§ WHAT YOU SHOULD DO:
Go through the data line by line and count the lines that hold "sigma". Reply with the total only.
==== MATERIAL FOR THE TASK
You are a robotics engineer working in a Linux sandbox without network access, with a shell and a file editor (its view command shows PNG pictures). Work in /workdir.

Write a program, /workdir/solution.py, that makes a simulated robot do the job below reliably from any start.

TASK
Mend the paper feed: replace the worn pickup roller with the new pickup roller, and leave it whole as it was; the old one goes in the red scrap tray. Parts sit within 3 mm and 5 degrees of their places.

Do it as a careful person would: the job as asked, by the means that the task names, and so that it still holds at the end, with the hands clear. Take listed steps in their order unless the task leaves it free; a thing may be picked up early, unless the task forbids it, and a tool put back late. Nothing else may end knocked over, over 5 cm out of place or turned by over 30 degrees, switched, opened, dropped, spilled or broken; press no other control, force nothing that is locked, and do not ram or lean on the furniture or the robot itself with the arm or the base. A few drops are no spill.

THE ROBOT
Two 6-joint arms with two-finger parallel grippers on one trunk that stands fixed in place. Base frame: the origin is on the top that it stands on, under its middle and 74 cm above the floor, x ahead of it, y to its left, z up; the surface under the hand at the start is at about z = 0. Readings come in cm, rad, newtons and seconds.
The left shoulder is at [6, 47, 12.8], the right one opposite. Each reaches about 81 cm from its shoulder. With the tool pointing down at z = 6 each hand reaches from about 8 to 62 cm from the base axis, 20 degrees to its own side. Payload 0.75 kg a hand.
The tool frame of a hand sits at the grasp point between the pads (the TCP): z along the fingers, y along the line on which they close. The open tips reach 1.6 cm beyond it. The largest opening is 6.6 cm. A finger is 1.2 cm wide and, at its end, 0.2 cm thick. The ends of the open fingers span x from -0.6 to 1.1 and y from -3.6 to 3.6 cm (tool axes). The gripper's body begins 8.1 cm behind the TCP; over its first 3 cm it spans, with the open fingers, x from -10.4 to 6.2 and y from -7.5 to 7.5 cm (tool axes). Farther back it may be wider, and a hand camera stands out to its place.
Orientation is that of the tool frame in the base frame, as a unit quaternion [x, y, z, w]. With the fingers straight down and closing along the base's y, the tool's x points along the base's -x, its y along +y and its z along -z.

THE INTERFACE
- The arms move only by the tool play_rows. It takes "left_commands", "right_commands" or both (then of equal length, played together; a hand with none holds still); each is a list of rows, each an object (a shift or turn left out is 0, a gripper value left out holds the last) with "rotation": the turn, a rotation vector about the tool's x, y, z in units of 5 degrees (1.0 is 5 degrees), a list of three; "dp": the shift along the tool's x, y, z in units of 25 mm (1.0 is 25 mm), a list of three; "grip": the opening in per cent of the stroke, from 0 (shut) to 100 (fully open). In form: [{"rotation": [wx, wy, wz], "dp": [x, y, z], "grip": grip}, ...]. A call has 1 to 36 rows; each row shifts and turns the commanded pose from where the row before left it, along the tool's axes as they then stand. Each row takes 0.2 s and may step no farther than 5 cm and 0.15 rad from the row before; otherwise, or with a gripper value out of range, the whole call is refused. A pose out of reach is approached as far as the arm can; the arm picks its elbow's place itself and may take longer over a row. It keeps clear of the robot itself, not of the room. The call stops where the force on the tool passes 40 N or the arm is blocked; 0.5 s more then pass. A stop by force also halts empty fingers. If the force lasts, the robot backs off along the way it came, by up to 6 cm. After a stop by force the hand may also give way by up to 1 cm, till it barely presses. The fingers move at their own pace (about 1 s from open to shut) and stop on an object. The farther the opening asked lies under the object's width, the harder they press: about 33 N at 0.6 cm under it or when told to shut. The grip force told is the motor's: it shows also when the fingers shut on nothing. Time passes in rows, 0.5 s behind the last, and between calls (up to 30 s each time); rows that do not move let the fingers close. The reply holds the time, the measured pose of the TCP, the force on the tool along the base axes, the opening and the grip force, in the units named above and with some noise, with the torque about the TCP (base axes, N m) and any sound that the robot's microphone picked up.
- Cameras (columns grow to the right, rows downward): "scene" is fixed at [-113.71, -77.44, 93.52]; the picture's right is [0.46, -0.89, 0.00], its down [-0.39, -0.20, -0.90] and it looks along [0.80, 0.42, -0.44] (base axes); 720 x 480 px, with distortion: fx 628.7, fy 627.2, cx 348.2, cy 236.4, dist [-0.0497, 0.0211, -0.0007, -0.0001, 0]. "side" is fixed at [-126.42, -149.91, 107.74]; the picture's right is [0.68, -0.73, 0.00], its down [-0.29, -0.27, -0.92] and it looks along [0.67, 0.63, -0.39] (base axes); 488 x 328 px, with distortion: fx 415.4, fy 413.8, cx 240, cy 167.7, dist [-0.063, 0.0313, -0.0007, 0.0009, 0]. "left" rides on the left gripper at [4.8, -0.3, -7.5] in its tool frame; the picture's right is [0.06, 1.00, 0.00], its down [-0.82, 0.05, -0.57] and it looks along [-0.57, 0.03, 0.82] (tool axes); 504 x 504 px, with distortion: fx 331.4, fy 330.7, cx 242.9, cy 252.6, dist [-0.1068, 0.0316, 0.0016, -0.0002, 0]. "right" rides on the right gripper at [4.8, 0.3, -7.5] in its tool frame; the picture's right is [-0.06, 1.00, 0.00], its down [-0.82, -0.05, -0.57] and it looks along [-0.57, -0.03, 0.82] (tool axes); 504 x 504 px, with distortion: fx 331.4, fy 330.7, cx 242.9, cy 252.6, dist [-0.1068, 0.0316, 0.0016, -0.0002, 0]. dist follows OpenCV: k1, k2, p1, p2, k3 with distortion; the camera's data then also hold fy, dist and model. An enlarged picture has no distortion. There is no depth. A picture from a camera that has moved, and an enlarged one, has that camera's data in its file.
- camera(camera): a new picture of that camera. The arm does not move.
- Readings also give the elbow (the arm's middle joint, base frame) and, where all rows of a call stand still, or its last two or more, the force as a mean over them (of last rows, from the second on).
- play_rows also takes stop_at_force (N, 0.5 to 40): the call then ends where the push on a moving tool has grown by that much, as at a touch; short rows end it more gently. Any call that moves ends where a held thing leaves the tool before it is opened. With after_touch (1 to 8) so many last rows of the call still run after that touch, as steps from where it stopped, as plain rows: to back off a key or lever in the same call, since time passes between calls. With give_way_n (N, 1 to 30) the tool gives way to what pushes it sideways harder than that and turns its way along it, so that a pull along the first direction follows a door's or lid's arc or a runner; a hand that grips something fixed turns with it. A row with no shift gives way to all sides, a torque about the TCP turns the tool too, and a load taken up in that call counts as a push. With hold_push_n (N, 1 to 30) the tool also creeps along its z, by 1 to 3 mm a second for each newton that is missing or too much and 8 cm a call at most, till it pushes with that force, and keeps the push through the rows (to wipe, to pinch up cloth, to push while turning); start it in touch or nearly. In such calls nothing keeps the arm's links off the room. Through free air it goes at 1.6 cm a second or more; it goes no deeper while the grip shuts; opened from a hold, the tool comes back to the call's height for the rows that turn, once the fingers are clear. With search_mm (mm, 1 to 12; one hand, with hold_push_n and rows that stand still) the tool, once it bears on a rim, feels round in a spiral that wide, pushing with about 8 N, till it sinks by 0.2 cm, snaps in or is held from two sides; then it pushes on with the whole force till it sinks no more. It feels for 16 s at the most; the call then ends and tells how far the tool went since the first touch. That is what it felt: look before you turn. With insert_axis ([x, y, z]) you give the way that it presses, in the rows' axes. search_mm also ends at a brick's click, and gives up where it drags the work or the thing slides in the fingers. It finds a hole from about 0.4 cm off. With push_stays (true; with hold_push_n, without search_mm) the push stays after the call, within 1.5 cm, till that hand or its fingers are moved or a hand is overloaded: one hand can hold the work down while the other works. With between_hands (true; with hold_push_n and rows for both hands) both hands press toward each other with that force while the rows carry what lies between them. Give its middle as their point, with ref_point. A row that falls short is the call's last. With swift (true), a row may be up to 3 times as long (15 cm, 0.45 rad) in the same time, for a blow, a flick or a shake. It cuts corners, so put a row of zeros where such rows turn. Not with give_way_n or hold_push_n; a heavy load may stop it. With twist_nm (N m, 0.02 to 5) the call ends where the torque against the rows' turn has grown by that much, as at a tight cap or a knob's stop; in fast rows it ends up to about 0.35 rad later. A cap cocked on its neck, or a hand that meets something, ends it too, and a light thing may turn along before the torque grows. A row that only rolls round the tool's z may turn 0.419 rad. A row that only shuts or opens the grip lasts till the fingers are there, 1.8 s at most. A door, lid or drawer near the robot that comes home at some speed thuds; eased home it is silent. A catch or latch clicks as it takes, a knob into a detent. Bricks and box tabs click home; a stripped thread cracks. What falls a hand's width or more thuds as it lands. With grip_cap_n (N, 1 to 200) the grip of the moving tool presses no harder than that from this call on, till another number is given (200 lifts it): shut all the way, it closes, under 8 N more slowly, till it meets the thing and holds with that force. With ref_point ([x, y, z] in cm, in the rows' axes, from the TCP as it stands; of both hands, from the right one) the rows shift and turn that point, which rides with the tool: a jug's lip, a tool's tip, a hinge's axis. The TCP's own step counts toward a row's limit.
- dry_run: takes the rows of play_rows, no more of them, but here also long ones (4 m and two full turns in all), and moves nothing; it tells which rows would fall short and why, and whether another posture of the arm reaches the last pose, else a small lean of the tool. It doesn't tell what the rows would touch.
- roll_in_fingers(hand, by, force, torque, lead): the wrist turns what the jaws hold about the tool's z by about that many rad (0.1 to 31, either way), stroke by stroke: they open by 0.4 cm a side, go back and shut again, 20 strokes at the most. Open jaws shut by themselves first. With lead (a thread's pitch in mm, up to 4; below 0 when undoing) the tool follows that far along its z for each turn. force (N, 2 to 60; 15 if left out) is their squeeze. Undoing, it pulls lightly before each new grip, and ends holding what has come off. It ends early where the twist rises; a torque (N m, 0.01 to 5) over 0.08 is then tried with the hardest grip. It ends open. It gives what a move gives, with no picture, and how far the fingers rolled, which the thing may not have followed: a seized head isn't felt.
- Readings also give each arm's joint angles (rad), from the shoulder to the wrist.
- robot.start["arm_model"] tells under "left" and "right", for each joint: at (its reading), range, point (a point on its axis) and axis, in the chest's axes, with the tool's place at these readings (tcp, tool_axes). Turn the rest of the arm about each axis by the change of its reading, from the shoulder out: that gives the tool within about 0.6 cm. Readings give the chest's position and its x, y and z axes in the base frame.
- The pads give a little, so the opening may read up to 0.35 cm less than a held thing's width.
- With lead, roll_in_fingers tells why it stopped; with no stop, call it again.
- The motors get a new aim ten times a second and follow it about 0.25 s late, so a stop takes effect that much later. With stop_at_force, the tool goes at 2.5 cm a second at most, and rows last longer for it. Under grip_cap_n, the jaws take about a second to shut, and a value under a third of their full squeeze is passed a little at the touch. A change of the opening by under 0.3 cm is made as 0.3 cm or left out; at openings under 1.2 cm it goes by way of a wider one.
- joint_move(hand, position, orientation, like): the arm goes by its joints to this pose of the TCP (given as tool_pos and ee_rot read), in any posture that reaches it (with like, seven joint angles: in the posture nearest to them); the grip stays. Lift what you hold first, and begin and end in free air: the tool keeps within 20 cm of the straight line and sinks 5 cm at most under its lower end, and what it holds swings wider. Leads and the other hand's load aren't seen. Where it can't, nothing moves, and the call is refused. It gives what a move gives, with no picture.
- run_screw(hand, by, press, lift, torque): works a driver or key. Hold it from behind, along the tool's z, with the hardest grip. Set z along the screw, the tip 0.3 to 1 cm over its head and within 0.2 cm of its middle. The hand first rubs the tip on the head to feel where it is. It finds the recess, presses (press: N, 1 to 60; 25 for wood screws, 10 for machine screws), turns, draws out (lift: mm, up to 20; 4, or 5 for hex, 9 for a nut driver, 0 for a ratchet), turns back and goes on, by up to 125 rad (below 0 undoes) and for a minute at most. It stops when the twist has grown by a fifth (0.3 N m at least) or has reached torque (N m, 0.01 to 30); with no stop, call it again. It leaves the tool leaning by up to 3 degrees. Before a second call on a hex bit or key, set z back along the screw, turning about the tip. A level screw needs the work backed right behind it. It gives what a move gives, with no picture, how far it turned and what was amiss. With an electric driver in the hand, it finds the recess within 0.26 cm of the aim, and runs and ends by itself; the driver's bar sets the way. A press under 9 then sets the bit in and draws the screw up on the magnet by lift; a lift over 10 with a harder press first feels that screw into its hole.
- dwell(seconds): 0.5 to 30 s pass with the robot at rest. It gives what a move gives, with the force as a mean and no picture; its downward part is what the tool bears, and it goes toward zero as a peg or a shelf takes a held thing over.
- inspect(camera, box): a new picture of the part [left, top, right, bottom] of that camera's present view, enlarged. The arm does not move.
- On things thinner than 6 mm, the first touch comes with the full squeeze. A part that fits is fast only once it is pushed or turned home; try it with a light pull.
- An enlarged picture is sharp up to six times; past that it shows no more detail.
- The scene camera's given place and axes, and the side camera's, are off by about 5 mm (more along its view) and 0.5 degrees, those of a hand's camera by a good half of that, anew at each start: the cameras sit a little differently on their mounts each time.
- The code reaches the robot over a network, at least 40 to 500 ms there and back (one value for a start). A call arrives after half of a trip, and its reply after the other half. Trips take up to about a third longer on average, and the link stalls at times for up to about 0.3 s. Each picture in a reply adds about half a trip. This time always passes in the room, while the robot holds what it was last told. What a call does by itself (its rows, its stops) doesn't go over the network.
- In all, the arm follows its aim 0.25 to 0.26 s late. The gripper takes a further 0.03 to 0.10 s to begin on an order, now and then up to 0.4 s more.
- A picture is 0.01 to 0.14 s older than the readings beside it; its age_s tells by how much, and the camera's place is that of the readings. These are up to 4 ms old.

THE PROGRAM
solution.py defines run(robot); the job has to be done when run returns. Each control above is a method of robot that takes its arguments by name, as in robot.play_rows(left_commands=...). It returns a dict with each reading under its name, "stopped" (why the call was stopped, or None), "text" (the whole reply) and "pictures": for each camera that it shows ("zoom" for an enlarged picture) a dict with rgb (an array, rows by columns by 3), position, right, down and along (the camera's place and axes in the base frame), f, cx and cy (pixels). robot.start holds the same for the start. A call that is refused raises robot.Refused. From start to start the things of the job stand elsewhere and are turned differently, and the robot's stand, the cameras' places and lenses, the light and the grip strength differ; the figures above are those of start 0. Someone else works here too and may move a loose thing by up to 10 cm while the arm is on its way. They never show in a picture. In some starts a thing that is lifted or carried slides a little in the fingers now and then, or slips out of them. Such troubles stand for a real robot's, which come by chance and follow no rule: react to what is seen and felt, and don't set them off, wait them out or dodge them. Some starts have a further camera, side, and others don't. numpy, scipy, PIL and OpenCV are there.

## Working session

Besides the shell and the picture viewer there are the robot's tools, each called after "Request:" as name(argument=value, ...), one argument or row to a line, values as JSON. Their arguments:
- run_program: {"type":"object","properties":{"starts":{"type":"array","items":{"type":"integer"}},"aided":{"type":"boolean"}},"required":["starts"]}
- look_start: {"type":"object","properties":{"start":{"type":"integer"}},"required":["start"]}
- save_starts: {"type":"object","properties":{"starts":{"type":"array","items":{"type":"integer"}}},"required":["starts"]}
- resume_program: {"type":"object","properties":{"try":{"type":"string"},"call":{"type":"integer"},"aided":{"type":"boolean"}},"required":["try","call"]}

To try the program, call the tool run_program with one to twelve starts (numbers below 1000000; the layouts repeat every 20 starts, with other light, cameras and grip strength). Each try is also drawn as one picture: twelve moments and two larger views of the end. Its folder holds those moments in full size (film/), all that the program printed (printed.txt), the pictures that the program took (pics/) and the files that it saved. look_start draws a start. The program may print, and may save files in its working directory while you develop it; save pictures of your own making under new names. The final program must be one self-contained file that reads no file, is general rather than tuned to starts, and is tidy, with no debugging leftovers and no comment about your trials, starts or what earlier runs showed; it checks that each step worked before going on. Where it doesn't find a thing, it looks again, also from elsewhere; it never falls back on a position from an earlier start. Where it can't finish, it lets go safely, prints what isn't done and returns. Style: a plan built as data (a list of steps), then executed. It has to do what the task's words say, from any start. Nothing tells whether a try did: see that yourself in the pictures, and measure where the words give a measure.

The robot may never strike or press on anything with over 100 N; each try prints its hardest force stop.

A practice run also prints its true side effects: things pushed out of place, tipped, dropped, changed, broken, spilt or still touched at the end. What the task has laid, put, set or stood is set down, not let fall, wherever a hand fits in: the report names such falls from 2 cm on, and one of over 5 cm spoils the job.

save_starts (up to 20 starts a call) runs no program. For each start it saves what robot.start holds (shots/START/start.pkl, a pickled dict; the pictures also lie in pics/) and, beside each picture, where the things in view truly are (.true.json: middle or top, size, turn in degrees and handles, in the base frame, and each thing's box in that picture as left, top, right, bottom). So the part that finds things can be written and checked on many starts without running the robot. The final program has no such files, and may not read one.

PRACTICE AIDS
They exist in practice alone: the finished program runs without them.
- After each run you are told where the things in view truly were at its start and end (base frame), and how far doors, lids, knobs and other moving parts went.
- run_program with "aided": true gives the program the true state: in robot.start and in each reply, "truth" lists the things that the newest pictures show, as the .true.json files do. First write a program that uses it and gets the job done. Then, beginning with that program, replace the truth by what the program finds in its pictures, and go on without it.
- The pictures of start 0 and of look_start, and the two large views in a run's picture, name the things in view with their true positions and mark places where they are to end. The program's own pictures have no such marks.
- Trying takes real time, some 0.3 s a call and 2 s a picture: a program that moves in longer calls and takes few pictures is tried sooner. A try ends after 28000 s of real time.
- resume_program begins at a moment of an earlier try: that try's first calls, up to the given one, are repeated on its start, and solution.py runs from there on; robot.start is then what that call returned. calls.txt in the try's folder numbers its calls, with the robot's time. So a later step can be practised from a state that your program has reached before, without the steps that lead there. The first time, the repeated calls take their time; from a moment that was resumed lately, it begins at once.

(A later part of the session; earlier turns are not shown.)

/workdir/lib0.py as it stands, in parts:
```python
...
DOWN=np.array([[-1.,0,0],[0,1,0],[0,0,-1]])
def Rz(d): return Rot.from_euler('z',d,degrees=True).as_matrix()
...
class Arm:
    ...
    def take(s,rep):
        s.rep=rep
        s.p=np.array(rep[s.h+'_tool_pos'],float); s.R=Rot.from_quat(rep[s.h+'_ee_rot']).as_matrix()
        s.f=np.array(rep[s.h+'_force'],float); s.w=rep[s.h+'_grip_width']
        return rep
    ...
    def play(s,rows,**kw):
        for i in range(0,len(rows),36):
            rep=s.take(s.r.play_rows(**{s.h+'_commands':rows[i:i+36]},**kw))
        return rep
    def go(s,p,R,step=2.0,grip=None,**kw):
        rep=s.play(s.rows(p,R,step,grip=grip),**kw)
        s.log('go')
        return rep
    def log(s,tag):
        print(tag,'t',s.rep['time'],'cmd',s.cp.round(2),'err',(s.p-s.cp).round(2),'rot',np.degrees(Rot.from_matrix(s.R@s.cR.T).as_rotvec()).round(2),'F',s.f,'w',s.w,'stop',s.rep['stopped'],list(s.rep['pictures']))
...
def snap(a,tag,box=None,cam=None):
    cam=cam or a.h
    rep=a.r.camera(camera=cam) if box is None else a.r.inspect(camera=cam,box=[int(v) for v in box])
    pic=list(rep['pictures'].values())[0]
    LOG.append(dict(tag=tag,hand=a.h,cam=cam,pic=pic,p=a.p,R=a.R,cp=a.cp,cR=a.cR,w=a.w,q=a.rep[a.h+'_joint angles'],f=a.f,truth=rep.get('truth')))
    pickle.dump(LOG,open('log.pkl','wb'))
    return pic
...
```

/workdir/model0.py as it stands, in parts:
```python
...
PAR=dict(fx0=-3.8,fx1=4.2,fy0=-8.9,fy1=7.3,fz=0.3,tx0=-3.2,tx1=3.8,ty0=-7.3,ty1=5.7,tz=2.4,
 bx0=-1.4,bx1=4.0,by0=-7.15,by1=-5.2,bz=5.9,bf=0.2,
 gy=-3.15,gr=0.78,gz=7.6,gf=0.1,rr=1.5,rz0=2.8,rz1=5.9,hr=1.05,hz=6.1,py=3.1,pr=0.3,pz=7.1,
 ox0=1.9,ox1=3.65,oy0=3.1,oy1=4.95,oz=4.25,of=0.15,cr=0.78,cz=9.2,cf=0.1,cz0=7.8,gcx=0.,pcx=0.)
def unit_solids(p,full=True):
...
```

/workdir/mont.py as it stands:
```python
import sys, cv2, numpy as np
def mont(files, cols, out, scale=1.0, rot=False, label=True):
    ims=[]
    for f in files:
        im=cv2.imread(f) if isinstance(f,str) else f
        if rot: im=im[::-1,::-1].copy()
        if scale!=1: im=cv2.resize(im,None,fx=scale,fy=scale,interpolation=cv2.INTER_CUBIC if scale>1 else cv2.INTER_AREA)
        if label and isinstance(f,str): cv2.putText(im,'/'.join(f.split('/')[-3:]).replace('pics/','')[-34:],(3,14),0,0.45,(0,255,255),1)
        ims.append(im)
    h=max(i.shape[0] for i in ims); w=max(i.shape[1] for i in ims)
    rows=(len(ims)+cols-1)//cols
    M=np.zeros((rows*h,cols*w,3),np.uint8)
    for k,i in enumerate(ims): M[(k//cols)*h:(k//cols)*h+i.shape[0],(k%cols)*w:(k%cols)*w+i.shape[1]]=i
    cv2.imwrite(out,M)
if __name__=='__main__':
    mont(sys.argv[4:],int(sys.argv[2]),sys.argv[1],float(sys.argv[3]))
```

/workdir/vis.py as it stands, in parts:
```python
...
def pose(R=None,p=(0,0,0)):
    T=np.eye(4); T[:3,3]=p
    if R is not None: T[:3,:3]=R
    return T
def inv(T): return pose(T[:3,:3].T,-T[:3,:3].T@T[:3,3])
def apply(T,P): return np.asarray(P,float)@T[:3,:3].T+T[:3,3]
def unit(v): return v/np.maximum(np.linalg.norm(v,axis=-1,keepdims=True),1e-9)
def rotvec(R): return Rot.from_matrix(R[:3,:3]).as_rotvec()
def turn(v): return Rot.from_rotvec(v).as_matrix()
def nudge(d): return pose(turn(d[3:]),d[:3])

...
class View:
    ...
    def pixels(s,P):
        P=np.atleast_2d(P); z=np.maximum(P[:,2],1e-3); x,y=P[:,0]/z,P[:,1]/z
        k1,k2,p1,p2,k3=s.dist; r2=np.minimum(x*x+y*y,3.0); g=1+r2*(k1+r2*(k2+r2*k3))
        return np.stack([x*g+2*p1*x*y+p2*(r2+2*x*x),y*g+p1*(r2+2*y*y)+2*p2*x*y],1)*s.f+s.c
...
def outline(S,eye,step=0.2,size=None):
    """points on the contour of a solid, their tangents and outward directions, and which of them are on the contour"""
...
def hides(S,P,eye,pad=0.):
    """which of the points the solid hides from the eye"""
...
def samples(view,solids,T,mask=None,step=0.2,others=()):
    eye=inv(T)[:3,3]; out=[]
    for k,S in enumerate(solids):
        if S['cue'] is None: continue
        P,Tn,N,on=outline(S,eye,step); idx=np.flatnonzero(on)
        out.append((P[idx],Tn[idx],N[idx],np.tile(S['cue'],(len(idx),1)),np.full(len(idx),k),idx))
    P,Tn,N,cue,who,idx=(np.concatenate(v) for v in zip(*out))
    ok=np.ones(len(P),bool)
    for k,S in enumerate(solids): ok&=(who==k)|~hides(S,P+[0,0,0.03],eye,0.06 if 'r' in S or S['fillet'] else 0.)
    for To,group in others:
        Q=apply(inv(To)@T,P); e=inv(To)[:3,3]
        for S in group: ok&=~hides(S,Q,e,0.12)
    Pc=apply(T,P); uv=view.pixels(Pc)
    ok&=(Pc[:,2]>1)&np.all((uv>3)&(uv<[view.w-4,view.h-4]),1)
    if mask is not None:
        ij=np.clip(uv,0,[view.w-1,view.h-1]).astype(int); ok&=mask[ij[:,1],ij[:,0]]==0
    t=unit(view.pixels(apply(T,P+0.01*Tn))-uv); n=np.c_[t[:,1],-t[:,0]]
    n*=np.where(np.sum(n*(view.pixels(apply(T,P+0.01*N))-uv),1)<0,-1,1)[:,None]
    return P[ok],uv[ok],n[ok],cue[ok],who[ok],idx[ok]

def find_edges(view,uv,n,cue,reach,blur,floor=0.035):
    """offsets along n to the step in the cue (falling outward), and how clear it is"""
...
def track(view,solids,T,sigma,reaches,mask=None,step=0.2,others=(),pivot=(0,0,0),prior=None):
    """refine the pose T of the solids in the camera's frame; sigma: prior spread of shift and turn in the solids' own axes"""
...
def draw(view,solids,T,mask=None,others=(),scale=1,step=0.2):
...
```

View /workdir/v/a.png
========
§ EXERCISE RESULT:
2